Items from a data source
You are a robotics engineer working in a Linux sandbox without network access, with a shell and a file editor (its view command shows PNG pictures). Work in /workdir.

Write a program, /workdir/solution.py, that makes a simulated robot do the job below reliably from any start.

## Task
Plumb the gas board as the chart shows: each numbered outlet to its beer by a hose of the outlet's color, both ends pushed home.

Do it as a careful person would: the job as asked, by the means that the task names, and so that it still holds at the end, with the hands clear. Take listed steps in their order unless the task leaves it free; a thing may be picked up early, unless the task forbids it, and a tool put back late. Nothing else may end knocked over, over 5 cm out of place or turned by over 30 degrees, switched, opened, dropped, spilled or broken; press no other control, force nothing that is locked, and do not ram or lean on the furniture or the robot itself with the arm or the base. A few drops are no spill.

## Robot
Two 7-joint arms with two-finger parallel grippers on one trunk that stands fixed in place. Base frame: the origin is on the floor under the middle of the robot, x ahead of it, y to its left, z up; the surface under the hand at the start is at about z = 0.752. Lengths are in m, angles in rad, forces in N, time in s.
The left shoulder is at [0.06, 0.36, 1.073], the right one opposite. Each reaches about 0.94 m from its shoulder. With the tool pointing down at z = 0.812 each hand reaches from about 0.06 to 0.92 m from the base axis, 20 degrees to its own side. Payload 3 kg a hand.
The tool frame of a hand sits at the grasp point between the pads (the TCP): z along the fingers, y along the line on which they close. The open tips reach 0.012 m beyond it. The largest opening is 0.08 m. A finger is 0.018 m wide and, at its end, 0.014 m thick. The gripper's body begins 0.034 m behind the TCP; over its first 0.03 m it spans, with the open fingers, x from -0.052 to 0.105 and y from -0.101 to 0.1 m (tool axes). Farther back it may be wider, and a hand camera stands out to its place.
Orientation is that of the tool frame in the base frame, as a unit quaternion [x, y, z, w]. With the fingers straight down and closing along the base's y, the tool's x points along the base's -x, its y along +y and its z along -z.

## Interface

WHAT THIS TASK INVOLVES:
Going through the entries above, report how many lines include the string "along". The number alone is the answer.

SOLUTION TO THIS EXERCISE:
2